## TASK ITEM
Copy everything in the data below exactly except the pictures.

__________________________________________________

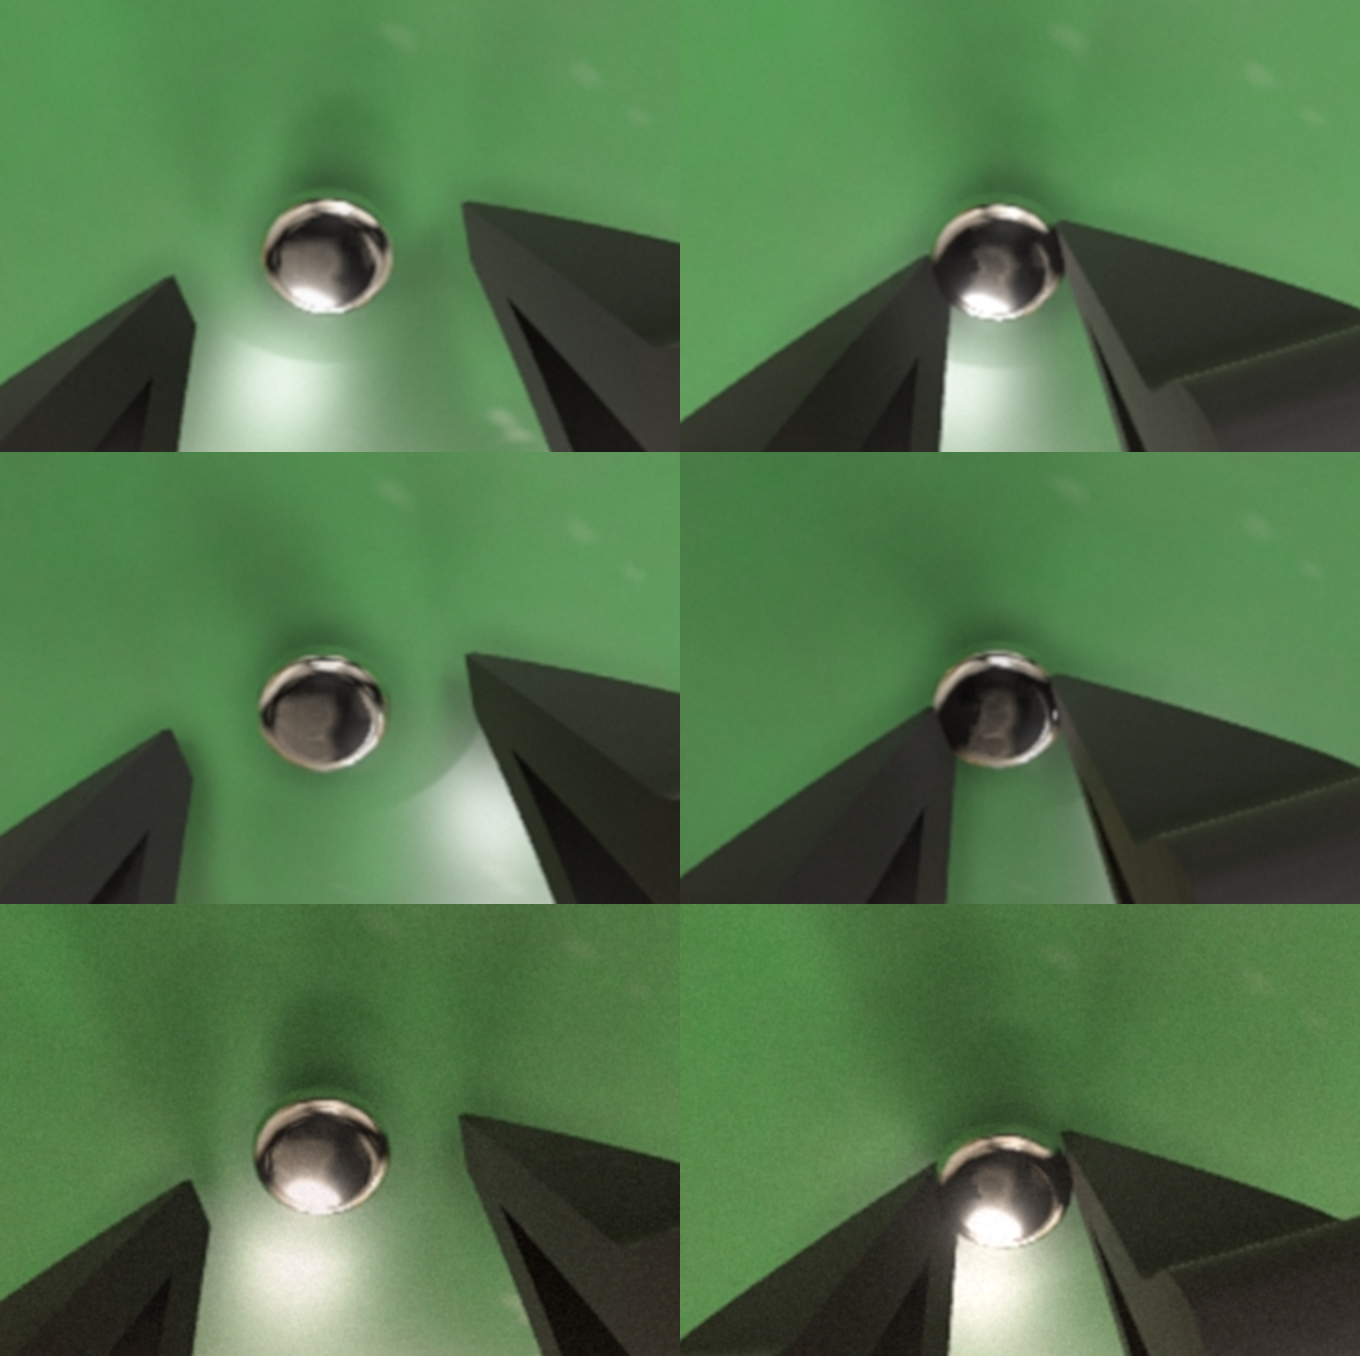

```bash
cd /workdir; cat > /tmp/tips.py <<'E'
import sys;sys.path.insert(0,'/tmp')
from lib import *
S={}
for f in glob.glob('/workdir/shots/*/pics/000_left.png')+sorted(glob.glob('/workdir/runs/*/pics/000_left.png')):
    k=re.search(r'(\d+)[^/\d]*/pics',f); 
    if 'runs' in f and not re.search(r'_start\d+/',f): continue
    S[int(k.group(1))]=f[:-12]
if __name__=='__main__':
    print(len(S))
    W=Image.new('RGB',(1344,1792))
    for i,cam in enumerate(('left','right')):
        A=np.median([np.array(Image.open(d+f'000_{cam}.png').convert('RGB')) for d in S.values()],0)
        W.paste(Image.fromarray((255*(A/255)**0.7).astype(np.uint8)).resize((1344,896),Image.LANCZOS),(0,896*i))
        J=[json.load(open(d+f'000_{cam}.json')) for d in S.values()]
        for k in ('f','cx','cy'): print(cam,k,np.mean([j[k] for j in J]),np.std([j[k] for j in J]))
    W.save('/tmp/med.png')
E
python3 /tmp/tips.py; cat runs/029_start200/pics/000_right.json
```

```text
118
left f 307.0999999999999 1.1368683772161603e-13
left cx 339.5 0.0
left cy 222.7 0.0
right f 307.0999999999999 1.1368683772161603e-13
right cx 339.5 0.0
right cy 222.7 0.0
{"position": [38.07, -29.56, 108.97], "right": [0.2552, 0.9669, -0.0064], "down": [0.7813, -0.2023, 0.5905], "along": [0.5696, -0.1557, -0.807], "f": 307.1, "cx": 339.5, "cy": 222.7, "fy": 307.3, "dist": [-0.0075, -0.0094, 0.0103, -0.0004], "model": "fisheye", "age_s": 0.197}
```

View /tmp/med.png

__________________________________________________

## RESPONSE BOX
```bash
cd /workdir; cat > /tmp/tips.py <<'E'
import sys;sys.path.insert(0,'/tmp')
from lib import *
S={}
for f in glob.glob('/workdir/shots/*/pics/000_left.png')+sorted(glob.glob('/workdir/runs/*/pics/000_left.png')):
    k=re.search(r'(\d+)[^/\d]*/pics',f); 
    if 'runs' in f and not re.search(r'_start\d+/',f): continue
    S[int(k.group(1))]=f[:-12]
if __name__=='__main__':
    print(len(S))
    W=Image.new('RGB',(1344,1792))
    for i,cam in enumerate(('left','right')):
        A=np.median([np.array(Image.open(d+f'000_{cam}.png').convert('RGB')) for d in S.values()],0)
        W.paste(Image.fromarray((255*(A/255)**0.7).astype(np.uint8)).resize((1344,896),Image.LANCZOS),(0,896*i))
        J=[json.load(open(d+f'000_{cam}.json')) for d in S.values()]
        for k in ('f','cx','cy'): print(cam,k,np.mean([j[k] for j in J]),np.std([j[k] for j in J]))
    W.save('/tmp/med.png')
E
python3 /tmp/tips.py; cat runs/029_start200/pics/000_right.json
```

```text
118
left f 307.0999999999999 1.1368683772161603e-13
left cx 339.5 0.0
left cy 222.7 0.0
right f 307.0999999999999 1.1368683772161603e-13
right cx 339.5 0.0
right cy 222.7 0.0
{"position": [38.07, -29.56, 108.97], "right": [0.2552, 0.9669, -0.0064], "down": [0.7813, -0.2023, 0.5905], "along": [0.5696, -0.1557, -0.807], "f": 307.1, "cx": 339.5, "cy": 222.7, "fy": 307.3, "dist": [-0.0075, -0.0094, 0.0103, -0.0004], "model": "fisheye", "age_s": 0.197}
```

View /tmp/med.png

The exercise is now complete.